Sickle Cell Awareness


September is “National Sickle Cell Awareness Month”,  in which,  focused attention is given to the need for research and treatment of sickle cell disease, the inherited condition that currently affects 70,000-100,000 Americans, primarily African Americans and persons of Mediterranean descent.

Sickle Cell Anemia is a disorder of the body’s red blood cells. The condition occurs at birth , being  passed from one or both parents. In other words, therefore, a person is either born with it, or not. If they are, then they will always have it. A major symptom of sickle cell anemia is severe painful attacks. However, there is much better treatment for sickle cell anemia in recent years than in the past.

Normal red blood cells are round, shaped like doughnuts, and move easily through small blood vessels or tubes in the body that carry oxygen to the tissues. By comparison, after sickle cells carry oxygen to the tissues, they become hard and shaped like sickles that are used for cutting tall grass and wheat. When these hard and pointed cells pass through small blood vessels, they slow down the flow and break. As a result, they often cause pain, damage to various body tissues, and a low blood count (or anemia).
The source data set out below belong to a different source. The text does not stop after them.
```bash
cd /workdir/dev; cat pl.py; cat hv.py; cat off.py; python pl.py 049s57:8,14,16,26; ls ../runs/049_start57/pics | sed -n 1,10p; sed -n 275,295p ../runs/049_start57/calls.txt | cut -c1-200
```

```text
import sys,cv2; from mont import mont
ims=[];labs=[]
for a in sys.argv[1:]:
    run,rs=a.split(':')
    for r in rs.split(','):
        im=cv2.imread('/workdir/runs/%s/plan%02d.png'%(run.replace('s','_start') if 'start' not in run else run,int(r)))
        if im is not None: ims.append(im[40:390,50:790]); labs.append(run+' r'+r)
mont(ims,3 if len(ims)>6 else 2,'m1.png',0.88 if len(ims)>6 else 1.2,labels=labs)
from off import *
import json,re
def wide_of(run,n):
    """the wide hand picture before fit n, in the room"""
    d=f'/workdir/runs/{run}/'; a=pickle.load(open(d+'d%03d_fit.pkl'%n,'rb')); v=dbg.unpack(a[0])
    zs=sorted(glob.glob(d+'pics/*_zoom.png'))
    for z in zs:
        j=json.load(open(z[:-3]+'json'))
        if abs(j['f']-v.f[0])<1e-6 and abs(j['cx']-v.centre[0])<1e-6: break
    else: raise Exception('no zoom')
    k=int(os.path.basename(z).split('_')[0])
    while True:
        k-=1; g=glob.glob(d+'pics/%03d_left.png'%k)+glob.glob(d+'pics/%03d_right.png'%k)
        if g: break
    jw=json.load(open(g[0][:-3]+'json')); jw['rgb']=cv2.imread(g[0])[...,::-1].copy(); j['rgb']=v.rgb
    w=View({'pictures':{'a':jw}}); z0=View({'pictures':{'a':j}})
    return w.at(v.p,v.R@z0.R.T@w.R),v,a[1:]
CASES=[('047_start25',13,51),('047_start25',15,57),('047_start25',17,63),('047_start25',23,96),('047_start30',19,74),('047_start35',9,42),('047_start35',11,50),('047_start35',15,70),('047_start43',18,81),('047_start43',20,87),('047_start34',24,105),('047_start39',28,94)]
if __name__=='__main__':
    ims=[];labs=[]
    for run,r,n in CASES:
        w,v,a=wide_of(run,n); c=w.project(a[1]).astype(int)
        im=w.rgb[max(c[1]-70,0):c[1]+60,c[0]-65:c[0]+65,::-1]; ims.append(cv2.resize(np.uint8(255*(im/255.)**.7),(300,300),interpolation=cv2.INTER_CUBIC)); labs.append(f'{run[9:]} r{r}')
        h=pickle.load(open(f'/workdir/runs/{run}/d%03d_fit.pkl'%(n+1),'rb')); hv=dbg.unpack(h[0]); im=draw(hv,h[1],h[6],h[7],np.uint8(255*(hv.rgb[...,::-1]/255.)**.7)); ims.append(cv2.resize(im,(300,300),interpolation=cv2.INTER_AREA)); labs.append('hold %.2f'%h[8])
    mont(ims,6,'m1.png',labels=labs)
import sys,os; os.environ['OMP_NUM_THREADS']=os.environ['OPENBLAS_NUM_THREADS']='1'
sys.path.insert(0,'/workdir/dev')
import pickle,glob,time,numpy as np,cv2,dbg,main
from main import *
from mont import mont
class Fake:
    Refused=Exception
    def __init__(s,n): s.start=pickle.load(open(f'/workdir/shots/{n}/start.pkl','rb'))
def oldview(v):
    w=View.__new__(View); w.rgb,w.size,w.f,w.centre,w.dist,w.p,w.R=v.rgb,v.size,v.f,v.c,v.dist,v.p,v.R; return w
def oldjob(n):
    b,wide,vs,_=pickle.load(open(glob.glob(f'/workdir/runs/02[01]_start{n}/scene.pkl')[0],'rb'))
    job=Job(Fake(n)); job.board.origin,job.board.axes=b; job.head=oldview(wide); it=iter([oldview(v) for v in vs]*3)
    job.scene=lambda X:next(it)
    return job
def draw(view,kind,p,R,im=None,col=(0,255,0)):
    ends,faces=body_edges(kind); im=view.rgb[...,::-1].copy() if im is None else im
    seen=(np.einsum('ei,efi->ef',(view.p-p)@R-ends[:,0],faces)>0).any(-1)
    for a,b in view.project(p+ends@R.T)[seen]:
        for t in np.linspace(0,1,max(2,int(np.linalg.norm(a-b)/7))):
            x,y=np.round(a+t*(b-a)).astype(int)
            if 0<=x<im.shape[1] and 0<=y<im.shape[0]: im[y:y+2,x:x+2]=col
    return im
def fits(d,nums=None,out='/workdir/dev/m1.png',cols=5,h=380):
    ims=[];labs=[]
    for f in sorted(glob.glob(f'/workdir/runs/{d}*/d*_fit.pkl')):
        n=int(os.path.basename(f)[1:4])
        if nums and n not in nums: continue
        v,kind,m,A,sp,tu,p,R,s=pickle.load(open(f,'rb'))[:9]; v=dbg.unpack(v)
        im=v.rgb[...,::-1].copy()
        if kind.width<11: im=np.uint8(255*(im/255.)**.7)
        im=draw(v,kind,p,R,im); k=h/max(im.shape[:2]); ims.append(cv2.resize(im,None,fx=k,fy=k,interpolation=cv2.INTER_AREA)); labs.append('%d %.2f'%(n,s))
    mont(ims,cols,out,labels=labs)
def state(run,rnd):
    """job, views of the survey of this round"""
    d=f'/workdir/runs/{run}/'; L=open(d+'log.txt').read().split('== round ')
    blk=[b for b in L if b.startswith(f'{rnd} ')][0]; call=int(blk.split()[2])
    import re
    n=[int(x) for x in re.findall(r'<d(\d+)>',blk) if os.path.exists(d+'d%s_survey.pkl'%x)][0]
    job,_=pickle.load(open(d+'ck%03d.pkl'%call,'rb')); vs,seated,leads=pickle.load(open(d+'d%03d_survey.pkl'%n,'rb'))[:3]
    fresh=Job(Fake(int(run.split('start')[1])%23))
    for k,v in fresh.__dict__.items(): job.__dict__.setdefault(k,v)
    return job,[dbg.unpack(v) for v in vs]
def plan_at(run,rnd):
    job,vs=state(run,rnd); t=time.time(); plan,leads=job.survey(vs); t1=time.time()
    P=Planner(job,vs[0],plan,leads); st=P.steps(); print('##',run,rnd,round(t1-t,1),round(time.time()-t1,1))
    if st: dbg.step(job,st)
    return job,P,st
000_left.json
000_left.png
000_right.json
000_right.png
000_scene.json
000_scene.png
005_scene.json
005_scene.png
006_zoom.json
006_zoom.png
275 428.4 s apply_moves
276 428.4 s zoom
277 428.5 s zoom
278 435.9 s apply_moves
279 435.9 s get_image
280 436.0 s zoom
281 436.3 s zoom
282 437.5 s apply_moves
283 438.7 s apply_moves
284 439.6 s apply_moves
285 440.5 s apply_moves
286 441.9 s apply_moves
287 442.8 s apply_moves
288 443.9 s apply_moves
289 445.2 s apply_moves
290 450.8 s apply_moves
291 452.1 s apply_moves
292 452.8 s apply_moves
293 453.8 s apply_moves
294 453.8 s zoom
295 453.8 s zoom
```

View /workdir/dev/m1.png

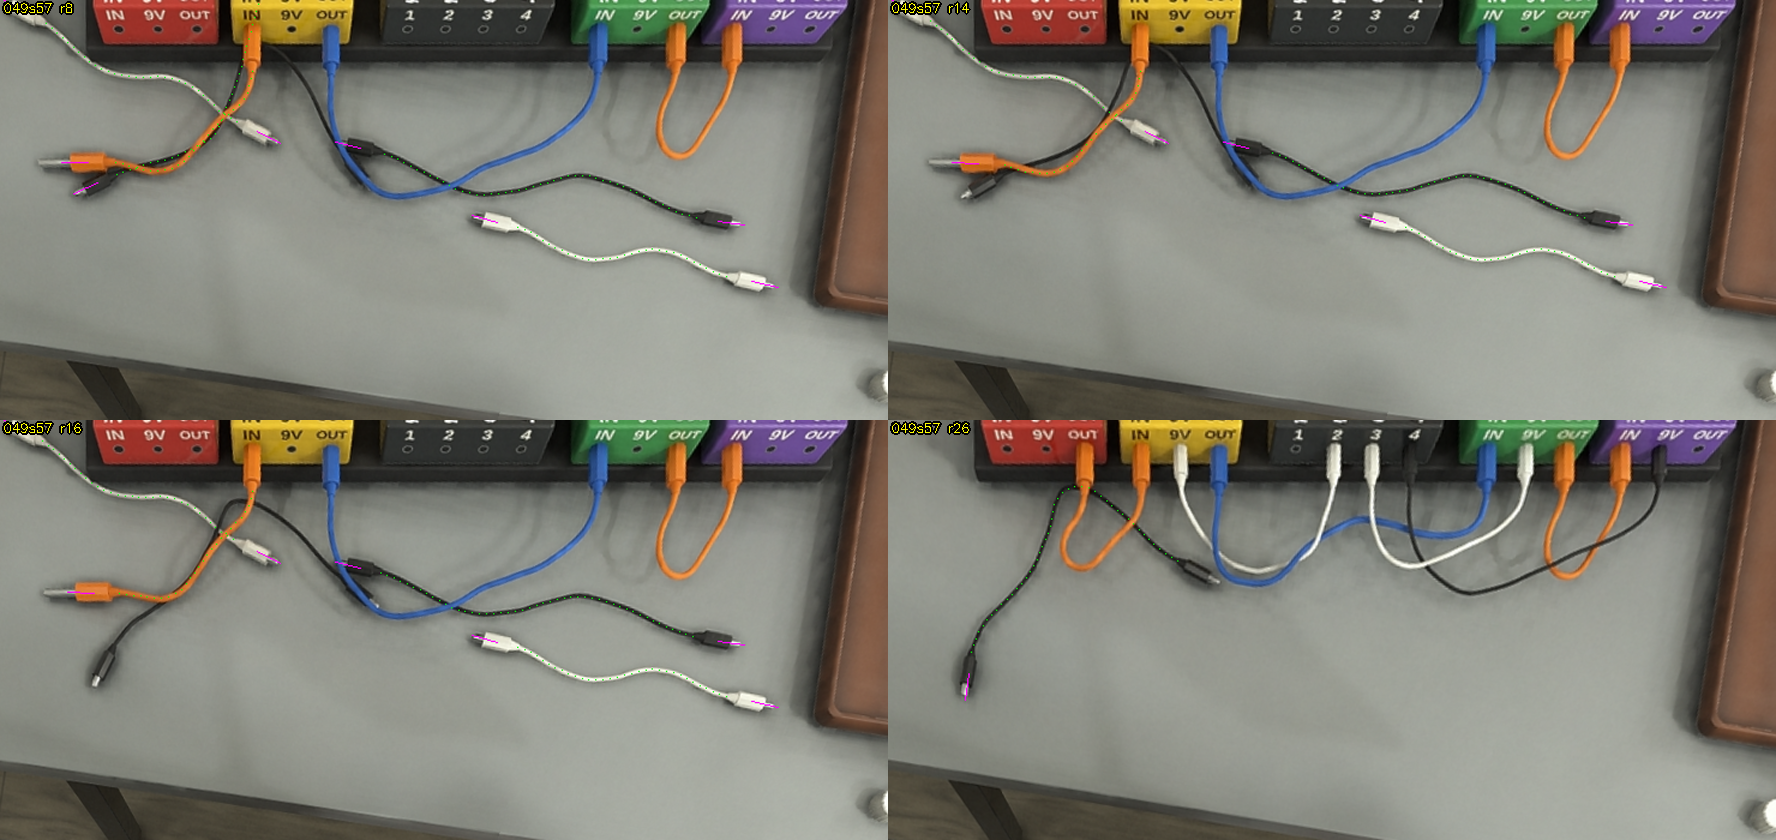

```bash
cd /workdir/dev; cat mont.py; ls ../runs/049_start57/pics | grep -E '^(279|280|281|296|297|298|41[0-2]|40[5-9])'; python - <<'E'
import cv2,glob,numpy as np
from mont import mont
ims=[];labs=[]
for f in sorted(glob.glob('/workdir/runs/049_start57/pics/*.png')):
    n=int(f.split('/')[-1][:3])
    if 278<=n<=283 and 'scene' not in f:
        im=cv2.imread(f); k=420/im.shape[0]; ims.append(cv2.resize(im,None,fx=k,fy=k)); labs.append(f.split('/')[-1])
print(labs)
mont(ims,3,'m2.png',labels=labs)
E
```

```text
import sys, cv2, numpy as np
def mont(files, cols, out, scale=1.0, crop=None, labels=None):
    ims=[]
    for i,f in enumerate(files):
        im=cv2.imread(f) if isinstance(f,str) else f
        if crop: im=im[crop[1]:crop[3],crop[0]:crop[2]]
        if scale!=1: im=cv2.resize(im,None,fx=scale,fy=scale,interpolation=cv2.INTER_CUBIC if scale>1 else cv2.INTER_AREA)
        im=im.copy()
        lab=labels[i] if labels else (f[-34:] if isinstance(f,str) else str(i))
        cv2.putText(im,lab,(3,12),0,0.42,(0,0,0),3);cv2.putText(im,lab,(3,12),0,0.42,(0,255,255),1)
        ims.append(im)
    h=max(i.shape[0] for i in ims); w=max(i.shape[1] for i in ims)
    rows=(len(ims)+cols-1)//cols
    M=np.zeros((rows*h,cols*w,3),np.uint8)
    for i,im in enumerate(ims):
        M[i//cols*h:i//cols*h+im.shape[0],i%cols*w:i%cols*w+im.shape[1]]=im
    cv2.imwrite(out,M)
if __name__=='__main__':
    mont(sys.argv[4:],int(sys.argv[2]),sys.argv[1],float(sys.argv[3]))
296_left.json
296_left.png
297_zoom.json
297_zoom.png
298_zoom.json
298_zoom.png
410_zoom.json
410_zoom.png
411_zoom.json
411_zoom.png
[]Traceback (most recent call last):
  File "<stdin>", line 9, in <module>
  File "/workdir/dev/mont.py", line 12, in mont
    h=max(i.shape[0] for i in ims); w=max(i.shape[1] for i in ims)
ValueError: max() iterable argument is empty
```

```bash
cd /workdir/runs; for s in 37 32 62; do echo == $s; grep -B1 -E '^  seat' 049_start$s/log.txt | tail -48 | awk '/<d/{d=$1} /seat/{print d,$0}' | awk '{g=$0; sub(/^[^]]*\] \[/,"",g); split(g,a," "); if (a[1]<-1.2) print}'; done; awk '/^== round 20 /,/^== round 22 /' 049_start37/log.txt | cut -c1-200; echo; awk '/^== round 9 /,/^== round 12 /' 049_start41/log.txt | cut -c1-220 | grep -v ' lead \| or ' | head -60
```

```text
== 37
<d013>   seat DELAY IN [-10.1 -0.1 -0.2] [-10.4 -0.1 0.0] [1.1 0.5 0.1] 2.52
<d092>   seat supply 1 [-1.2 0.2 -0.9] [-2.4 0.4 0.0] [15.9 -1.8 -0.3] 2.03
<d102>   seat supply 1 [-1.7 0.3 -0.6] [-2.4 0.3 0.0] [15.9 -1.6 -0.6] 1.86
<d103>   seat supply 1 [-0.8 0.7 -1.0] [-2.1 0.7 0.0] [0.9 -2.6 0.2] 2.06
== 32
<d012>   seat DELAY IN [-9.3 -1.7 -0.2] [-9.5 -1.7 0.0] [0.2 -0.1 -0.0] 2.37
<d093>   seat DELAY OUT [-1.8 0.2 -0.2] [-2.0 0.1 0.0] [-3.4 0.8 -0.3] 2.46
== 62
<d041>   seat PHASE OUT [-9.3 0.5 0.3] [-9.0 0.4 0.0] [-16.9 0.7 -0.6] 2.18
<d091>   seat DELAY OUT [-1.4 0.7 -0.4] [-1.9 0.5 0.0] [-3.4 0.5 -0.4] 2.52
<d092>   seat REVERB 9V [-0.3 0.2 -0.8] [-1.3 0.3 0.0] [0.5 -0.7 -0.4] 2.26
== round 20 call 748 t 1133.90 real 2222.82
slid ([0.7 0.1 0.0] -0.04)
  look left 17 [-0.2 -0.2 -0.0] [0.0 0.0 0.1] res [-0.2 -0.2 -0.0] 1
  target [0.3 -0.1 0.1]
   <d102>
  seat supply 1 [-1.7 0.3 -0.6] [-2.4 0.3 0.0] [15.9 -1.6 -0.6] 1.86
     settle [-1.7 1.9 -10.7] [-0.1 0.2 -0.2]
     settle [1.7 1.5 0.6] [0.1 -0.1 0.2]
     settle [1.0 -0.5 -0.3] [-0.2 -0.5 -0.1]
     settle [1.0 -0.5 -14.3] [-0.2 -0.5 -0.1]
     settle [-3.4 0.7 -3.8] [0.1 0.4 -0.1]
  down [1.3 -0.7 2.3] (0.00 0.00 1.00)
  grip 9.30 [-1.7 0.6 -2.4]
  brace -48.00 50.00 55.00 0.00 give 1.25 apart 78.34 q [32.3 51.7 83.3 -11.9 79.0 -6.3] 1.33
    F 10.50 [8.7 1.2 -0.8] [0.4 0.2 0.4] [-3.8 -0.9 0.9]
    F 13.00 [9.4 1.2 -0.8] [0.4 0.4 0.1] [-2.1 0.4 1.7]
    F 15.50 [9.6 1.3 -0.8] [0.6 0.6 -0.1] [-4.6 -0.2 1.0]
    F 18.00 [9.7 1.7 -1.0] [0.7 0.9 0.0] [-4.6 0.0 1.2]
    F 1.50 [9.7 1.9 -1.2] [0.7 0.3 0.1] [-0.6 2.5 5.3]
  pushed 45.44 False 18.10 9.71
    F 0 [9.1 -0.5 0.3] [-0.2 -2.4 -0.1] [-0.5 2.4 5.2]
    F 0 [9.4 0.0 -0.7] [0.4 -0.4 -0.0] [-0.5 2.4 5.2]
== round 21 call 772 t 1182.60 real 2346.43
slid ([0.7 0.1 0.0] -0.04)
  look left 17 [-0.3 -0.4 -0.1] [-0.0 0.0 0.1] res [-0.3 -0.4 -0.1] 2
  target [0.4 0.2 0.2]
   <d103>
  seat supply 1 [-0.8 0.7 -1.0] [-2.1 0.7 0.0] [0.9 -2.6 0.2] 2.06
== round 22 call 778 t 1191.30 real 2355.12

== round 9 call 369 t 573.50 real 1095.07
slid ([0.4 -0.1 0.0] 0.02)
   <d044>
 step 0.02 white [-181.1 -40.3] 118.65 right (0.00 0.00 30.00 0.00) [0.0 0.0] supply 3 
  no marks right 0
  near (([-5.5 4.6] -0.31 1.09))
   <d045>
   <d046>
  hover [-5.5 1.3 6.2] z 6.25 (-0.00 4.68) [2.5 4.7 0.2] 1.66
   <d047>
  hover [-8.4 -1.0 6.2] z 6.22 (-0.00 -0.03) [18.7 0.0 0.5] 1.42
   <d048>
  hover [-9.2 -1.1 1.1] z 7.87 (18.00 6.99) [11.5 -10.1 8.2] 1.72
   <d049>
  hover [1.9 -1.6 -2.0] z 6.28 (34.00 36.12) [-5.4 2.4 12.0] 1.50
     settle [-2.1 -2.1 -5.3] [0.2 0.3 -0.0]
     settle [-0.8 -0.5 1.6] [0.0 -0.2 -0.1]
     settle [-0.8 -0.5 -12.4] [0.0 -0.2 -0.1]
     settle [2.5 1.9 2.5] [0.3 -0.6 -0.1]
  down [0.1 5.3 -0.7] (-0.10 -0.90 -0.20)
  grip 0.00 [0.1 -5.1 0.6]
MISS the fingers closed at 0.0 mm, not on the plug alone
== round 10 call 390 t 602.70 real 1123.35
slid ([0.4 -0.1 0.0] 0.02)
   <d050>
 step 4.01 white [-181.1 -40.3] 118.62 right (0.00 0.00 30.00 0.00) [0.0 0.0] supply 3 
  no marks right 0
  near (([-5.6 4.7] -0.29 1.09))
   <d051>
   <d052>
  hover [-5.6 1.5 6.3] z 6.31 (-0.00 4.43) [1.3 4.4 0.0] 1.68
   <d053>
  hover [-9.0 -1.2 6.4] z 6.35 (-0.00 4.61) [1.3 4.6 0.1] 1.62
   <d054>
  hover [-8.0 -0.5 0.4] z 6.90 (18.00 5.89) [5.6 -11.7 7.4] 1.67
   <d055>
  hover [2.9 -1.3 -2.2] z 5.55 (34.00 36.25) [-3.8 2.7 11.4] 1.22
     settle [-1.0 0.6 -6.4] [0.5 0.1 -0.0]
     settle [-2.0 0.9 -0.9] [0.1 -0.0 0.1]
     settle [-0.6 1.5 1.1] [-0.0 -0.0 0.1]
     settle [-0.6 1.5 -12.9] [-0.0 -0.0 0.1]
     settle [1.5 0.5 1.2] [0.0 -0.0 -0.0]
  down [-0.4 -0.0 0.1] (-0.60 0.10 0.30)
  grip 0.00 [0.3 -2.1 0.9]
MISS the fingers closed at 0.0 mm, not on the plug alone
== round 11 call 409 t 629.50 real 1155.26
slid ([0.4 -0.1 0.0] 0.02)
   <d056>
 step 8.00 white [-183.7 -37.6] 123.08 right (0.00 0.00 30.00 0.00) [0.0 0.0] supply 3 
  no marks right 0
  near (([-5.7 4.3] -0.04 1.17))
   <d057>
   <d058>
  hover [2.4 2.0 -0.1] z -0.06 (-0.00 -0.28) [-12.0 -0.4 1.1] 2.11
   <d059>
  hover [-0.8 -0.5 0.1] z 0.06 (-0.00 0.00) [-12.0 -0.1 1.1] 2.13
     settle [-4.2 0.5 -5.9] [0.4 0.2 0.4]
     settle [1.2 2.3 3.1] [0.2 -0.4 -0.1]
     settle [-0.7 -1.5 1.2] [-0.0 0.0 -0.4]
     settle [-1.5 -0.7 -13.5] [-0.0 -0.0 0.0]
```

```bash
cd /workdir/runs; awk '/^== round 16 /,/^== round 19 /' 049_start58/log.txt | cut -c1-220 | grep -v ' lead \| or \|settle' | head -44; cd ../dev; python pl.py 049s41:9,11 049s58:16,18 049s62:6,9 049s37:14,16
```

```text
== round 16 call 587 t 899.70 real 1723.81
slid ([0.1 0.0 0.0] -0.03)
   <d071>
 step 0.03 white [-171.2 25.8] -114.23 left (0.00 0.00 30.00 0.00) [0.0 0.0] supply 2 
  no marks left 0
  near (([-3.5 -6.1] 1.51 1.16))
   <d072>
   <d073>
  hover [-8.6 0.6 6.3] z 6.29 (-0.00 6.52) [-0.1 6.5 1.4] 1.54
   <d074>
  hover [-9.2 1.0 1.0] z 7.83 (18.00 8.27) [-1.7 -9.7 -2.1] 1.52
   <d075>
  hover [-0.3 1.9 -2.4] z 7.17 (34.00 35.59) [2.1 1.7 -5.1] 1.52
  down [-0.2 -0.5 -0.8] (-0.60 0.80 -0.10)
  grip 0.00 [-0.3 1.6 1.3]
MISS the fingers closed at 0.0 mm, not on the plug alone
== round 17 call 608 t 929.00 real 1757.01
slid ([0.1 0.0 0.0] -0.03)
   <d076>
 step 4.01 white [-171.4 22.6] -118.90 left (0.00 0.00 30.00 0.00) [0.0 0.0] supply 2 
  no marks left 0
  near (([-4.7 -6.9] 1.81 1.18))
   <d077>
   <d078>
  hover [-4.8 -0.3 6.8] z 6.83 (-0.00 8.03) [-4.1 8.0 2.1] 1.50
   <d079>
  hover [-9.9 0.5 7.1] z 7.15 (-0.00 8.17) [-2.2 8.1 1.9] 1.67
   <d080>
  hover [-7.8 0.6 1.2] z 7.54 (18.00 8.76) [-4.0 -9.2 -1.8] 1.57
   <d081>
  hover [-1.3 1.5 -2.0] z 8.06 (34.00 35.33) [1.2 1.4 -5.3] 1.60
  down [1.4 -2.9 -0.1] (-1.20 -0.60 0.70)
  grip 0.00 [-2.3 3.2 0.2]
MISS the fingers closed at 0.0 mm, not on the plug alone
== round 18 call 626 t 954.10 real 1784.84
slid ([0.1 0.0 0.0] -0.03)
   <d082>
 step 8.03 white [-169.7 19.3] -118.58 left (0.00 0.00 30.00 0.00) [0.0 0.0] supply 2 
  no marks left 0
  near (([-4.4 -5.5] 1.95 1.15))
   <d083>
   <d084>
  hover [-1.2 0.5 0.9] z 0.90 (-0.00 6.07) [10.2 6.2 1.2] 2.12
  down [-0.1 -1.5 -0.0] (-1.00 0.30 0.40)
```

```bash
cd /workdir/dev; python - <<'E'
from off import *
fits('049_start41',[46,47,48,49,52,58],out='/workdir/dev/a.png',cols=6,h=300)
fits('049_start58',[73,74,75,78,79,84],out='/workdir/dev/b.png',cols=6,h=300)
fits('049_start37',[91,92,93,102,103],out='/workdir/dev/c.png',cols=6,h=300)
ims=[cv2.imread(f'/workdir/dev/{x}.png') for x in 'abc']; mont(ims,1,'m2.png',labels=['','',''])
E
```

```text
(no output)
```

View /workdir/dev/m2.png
Why Red Blood Cells Sickle

There is an iron-containing protein in the red blood cells called hemoglobin, which carries oxygen to the body’s tissues. In most people, the main type of hemoglobin, which is inherited, is called hemoglobin A. However, people who develop sickle cells inherit a different type of hemoglobin, called hemoglobin S, because of one little change in the protein. Hemoglobin S forms long rods in the red blood cells after they deliver oxygen. As a result of the long rods, instead of the red cells staying round, they form the sickle shape. People with sickle cell anemia have hemoglobin type SS.

How Sickle Cell Anemia is Inherited

Hemoglobin is inherited from a persons’ parents. If the person inherits one sickle cell gene, he or she will have sickle cell trait. On the other hand, if the person inherits two sickle cell genes, he or she will have sickle cell anemia. He or she might also be said to have sickle cell disease, which term is used for several related inherited red blood cell disorders.

Racial and Ethnic Groups that Get Sickle Cell Anemia (SCD)

Sickle cell anemia occurs in many racial and ethnic groups including African-Americans, others of African descent, Arabs, Greeks, Italians, Latin Americans, persons from India, and Caucasians. Therefore, all newborns should be tested for sickle cell anemia, which involves a simple blood test.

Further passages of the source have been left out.